You have to communicate significance and deliver value, from the first sentence to the last.

Never blame the user. There are only two reasons users get lost: either the app does something you didn’t expect, like the user’s network connection goes away, or the user doesn’t do something that you expect. Both are your fault. — Matt Aronoff, Logical Animal

Be authentic in everything you do! You wouldn’t trust a person who was insincere, so why would you trust a brand that doesn’t feel real? — Rod Austin

Most work is dirty; we often make it dirtier by trying to make it look clean. — Miya Tokumitsu and Joeri Mol, Life at the Nowhere Office

Humor keeps us alive. Humor and food. Don’t forget food. You can go a week without laughing.― Joss Whedon

Research shows there are three types of marketers, those who understand stats and those who don’t.

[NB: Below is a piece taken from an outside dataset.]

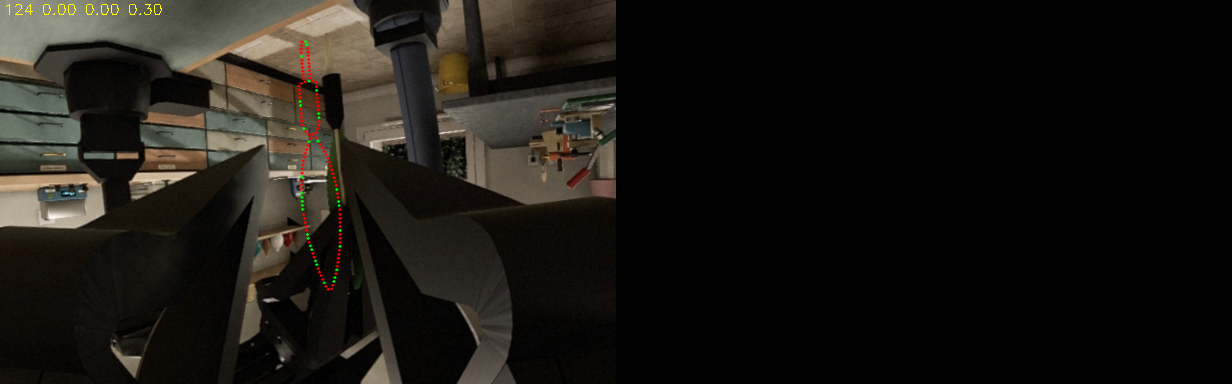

But there are certain things that will undo the best-intended copywriter. First off, interruptions. A colleague may stick their head into your office and say hey, gotta minute? Your child may choose that moment to fill the toilet with paper towels and then flush it 11 times. That’s actual experience. Your phone may ring. You may have problems with your computer or your software. Maybe the computer dies, the software crashes, or your pencil breaks. You may have a lack of examples or inspiration. In spite of free writing, careful pondering, and a long list of notes from your boss, you just can’t get started. Cats may be a problem. Your cat may jump into your lap. It may proceed to paw at you, claw at you, paw at your keyboard. It may tip over the glass of water on your desk. Or it may chase the cursor around your screen. — Ian Lurie

There are three possible parts to a date, of which at least two must be offered: entertainment, food, and affection. It is customary to begin a series of dates with a great deal of entertainment, a moderate amount of food, and the merest suggestion of affection. As the amount of affection increases, the entertainment can be reduced proportionately. When the affection IS the entertainment, we no longer call it dating. Under no circumstances can the food be omitted. — Judith Martin

Next, you need to remember that your customer is not an algorithm. Yes, I know you’re worried about search engines and search rankings, but your customers don’t care. Great marketing delivers value to people when they most need it, period. — Ian Lurie

Never, ever, throw one of your team under the bus with a client. No matter what happened. You can discuss any mistakes privately, but do not point the finger at your staff. It’s demoralizing. It also makes the client think you’re not a team, you’re more of a mob. Mistakes will happen. You’re going to make them, your team’s going to make them. If you do, own up, especially to your team. They actually kind of like that. If they make them, review what happened, why, and how to prevent it from happening again. — Ian Lurie

Never have a meeting unless it’s going to result in a next action.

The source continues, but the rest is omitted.